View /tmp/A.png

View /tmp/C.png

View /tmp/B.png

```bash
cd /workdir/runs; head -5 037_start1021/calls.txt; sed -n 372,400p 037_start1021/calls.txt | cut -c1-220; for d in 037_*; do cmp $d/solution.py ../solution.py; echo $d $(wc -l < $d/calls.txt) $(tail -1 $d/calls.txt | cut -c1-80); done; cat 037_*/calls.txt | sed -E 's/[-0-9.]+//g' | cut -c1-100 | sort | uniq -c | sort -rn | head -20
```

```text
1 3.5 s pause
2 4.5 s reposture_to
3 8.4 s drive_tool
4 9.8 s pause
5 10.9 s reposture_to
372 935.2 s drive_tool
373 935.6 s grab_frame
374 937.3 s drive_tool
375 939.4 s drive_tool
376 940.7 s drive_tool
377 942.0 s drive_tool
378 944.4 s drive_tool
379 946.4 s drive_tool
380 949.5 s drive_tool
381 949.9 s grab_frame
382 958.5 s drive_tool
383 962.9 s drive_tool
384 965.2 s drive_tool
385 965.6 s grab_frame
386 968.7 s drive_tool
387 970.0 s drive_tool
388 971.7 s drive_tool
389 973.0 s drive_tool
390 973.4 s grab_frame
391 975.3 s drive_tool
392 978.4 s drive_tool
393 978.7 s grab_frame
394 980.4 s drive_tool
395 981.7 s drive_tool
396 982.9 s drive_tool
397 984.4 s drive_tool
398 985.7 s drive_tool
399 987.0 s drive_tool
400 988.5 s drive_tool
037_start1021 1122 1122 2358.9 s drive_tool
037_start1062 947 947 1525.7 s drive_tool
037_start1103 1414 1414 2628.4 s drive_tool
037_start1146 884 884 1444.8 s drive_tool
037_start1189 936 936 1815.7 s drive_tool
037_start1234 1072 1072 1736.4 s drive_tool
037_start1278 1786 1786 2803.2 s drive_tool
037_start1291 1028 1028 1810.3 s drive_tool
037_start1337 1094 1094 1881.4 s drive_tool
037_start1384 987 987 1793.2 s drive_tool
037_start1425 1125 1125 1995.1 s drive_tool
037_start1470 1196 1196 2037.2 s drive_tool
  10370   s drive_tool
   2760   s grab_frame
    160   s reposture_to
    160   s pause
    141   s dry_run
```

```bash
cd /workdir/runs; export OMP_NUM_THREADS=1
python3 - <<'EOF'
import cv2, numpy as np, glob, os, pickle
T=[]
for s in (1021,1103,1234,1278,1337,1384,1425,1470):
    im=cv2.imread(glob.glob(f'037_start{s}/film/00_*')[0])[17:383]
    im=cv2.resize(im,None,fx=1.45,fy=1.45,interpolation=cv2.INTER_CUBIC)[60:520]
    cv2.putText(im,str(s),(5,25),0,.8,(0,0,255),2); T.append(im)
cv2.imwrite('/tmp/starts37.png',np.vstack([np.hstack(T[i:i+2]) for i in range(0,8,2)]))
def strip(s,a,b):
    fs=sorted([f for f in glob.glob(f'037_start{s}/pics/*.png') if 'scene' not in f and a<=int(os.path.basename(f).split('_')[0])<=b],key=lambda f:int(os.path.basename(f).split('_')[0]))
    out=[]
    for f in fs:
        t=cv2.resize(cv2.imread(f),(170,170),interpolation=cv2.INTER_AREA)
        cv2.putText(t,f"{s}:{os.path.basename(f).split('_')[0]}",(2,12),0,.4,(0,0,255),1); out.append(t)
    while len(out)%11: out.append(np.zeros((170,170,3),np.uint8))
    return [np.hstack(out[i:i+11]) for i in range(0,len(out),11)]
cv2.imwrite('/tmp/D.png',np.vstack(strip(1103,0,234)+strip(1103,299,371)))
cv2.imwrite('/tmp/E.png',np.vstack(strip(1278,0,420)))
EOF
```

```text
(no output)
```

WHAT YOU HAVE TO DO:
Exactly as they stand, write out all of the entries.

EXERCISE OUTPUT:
View /tmp/A.png

View /tmp/C.png

View /tmp/B.png

```bash
cd /workdir/runs; head -5 037_start1021/calls.txt; sed -n 372,400p 037_start1021/calls.txt | cut -c1-220; for d in 037_*; do cmp $d/solution.py ../solution.py; echo $d $(wc -l < $d/calls.txt) $(tail -1 $d/calls.txt | cut -c1-80); done; cat 037_*/calls.txt | sed -E 's/[-0-9.]+//g' | cut -c1-100 | sort | uniq -c | sort -rn | head -20
```

```text
1 3.5 s pause
2 4.5 s reposture_to
3 8.4 s drive_tool
4 9.8 s pause
5 10.9 s reposture_to
372 935.2 s drive_tool
373 935.6 s grab_frame
374 937.3 s drive_tool
375 939.4 s drive_tool
376 940.7 s drive_tool
377 942.0 s drive_tool
378 944.4 s drive_tool
379 946.4 s drive_tool
380 949.5 s drive_tool
381 949.9 s grab_frame
382 958.5 s drive_tool
383 962.9 s drive_tool
384 965.2 s drive_tool
385 965.6 s grab_frame
386 968.7 s drive_tool
387 970.0 s drive_tool
388 971.7 s drive_tool
389 973.0 s drive_tool
390 973.4 s grab_frame
391 975.3 s drive_tool
392 978.4 s drive_tool
393 978.7 s grab_frame
394 980.4 s drive_tool
395 981.7 s drive_tool
396 982.9 s drive_tool
397 984.4 s drive_tool
398 985.7 s drive_tool
399 987.0 s drive_tool
400 988.5 s drive_tool
037_start1021 1122 1122 2358.9 s drive_tool
037_start1062 947 947 1525.7 s drive_tool
037_start1103 1414 1414 2628.4 s drive_tool
037_start1146 884 884 1444.8 s drive_tool
037_start1189 936 936 1815.7 s drive_tool
037_start1234 1072 1072 1736.4 s drive_tool
037_start1278 1786 1786 2803.2 s drive_tool
037_start1291 1028 1028 1810.3 s drive_tool
037_start1337 1094 1094 1881.4 s drive_tool
037_start1384 987 987 1793.2 s drive_tool
037_start1425 1125 1125 1995.1 s drive_tool
037_start1470 1196 1196 2037.2 s drive_tool
  10370   s drive_tool
   2760   s grab_frame
    160   s reposture_to
    160   s pause
    141   s dry_run
```

```bash
cd /workdir/runs; export OMP_NUM_THREADS=1
python3 - <<'EOF'
import cv2, numpy as np, glob, os, pickle
T=[]
for s in (1021,1103,1234,1278,1337,1384,1425,1470):
    im=cv2.imread(glob.glob(f'037_start{s}/film/00_*')[0])[17:383]
    im=cv2.resize(im,None,fx=1.45,fy=1.45,interpolation=cv2.INTER_CUBIC)[60:520]
    cv2.putText(im,str(s),(5,25),0,.8,(0,0,255),2); T.append(im)
cv2.imwrite('/tmp/starts37.png',np.vstack([np.hstack(T[i:i+2]) for i in range(0,8,2)]))
def strip(s,a,b):
    fs=sorted([f for f in glob.glob(f'037_start{s}/pics/*.png') if 'scene' not in f and a<=int(os.path.basename(f).split('_')[0])<=b],key=lambda f:int(os.path.basename(f).split('_')[0]))
    out=[]
    for f in fs:
        t=cv2.resize(cv2.imread(f),(170,170),interpolation=cv2.INTER_AREA)
        cv2.putText(t,f"{s}:{os.path.basename(f).split('_')[0]}",(2,12),0,.4,(0,0,255),1); out.append(t)
    while len(out)%11: out.append(np.zeros((170,170,3),np.uint8))
    return [np.hstack(out[i:i+11]) for i in range(0,len(out),11)]
cv2.imwrite('/tmp/D.png',np.vstack(strip(1103,0,234)+strip(1103,299,371)))
cv2.imwrite('/tmp/E.png',np.vstack(strip(1278,0,420)))
EOF
```

```text
(no output)
```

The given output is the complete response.